PARTE 2
Y de la misma forma que habían resurgido las figuras, se desvanecieron como el polvo que cubría los barrotes de la cripta vacía. Con un suspiro, aparté los ojos de ella para continuar con mi cometido.
Con paso ligero avancé a través de la girola, descubriendo al fondo, el coro en penumbra. Me giré, dándole la espalda, y mis ojos repararon en el retablo engendrado en el altar mayor. La increíble obra neogótica de un dorado inverosímil trajo a mi pensamiento otro arcano recuerdo. Contemplé conmovida la comitiva de ajuares negros que desfilaba hacia un lado perdido a la izquierda del altar. Acerté a ver cómo las manos del dirigente colocaban un bulto redondo en un cofre de fría piedra, que se fundía con la propia estructura del edificio. Un “sagrario”, custodiado por dos maceros que lo guardarían hasta nuestros días.
“Descanse en paz, Alfonso X, mi querido y amado rey”, dijo, con voz emocionada, el anciano hombre. “Y tú, dichosa Catedral Murciana, seno hoy y siempre del más noble rey que mis ojos vieron y viesen, sean tus rescoldos reflejos cristianos por toda eternidad.”. Se dirigió de nuevo hacia el cofre de piedra y, clavando su rodilla en el suelo, inclinó la cabeza hacia él. “Sabio corazón enamorado de los colores huertanos de una ciudad arrancada de manos musulmanas, dejó su vida en la custodia de su catedral patriota, cargada de cultura, reflejo de Murcia. Un rey que se enamoró de toda ella y otorgó un legado inconcebible para analfabetos de sudor de campo…”. Sus últimas palabras resonaron entre los muros de la iglesia, mientras la comitiva de ajuares negros desaparecía ante mis ojos.
No queriendo despreciar lo que a mis espaldas aguardaba, volví la mirada hacia el resplandeciente coro donde mi interés por la música arcana me hizo reparar en el órgano, cuyo llanto acariciaba rituales religiosos. Caminé, como guiada por la inspiración hasta la portada posterior del grandioso coro, con mis ojos fijos en la frágil figura de una Inmaculada compasiva. Su frontalidad no le restaba belleza ni grandeza, y la policromía avivaba su sereno rostro.
Una pareja de ancianos pasó a mi lado reparando en la imagen, aproveché la distracción para continuar con mi camino, el tiempo se me agotaba. Antes de abandonar el edificio, vi pasar cerca de la preciosa Capilla de Junterón – cincelada en piedra – el fantasma del mítico campanero, contoneándose con su inseparable bota de nocivo vino en las manos.
Salí de nuevo al exterior, a través de la Puerta de las Cadenas, para contemplar la grandeza de una edificación que siempre me había cautivado. La Torre de la Catedral, con casi cien metros de orgullosa altanería, hizo resonar sus campanas; un canto que hacía estremecer todos y cada uno de sus cuerpos.
Agotada, me acerqué a la cruz de la pequeña rotonda rodeada de cadenas, donde me senté a descansar. Sonreí mientras volvía a cerrar los ojos, sintiéndome retornar al interior de la maravillosa construcción murciana. Mi hermosa catedral.

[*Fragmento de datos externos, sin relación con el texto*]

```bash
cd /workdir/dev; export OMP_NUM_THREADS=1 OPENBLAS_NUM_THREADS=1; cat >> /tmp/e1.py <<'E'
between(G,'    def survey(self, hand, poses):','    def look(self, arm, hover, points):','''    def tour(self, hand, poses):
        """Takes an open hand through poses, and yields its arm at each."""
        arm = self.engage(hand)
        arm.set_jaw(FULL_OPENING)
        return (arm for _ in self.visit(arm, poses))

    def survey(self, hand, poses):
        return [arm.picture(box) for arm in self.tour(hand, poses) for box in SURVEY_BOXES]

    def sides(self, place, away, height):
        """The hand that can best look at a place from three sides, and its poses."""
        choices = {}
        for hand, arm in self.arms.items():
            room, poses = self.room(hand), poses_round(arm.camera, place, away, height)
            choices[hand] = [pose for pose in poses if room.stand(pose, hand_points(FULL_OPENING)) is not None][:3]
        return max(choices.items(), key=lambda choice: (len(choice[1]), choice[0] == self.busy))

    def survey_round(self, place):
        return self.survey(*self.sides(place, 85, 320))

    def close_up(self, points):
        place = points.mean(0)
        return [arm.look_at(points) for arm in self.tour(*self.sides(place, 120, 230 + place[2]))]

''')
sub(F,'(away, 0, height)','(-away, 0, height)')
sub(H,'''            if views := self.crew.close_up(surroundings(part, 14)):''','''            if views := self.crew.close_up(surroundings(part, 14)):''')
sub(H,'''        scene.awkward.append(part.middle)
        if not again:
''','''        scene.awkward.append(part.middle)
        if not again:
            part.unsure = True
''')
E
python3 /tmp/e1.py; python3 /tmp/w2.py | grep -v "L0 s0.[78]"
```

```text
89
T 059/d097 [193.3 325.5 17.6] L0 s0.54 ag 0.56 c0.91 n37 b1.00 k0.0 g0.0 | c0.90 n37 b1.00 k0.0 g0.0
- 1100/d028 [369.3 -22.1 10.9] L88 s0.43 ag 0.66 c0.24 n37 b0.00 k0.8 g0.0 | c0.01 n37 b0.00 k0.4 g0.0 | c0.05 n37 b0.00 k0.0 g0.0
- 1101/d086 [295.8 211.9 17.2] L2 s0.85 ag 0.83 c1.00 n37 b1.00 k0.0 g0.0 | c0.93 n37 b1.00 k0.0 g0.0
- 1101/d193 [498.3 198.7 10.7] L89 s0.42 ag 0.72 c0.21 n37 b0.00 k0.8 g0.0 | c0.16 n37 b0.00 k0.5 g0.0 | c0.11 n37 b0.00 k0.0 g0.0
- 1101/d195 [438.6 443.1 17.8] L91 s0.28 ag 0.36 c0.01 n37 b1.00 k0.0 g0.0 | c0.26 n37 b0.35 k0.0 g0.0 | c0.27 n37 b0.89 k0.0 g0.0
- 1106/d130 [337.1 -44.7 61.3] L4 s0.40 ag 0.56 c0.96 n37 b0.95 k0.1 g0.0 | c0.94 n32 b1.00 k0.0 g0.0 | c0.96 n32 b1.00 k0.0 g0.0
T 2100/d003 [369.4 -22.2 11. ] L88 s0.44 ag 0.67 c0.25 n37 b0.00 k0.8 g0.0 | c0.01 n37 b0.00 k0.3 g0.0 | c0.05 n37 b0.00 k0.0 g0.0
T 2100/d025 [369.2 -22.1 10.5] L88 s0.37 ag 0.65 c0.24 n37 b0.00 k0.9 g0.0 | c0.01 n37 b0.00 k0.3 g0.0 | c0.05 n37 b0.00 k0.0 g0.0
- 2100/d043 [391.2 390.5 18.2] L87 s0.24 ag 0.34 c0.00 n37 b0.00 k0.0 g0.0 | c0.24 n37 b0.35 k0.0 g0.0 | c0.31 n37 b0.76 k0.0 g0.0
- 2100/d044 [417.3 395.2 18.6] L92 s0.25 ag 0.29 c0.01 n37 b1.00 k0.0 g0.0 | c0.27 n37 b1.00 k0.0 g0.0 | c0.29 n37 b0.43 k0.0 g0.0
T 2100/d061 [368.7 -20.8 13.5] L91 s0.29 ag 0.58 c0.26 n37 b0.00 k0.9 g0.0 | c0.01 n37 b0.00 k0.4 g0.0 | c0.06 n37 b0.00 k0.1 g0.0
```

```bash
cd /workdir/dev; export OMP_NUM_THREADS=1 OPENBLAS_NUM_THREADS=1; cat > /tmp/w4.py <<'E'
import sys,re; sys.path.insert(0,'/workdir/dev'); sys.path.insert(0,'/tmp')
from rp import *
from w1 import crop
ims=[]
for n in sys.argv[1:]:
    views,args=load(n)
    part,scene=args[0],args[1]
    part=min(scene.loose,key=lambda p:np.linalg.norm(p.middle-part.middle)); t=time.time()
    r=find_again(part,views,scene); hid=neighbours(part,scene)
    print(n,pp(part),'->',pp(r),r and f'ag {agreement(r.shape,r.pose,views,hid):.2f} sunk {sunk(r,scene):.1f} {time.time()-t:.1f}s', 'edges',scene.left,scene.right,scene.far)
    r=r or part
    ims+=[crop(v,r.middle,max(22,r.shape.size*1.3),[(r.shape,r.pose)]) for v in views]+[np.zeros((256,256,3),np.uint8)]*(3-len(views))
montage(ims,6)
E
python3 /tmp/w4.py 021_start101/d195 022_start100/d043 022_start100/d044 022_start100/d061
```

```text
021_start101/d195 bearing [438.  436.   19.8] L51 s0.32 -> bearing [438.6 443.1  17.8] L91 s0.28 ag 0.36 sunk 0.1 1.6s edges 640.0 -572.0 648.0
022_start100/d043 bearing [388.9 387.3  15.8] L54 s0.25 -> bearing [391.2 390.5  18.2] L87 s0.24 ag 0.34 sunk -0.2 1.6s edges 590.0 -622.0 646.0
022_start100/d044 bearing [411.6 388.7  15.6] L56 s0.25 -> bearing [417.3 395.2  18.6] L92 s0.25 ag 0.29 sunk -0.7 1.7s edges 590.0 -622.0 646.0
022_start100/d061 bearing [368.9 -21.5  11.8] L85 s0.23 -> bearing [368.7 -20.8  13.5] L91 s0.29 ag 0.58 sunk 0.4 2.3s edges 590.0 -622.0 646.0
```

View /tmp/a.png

Techumbres bañadas en zafiros tejados. Alto-relieves de figuras místicas. Rodeada de escudos de las más altas familias de ésta, mi tierra. Fruto de inspiraciones poéticas y sagradas. Custodia de Santidad. Corona de Murcia. Fortaleza de los fieles devotos. Replique de veinticinco dispares campanas. Soneto de poemas perdidos. Luz, guía de los perdidos. Cima sobre la ciudad-valle. Enamorada de cuantos conociste y cuantos más acogerás entre tus maternales muros de piedra. Faro de los extraviados de corazón y compungidos de alma. Catedral querida, la cual mis jóvenes y torpes ojos no supieron bien apreciar con la inútil escritura mía.
Mª Consolación Pascual del Riquelme Gil de Pareja.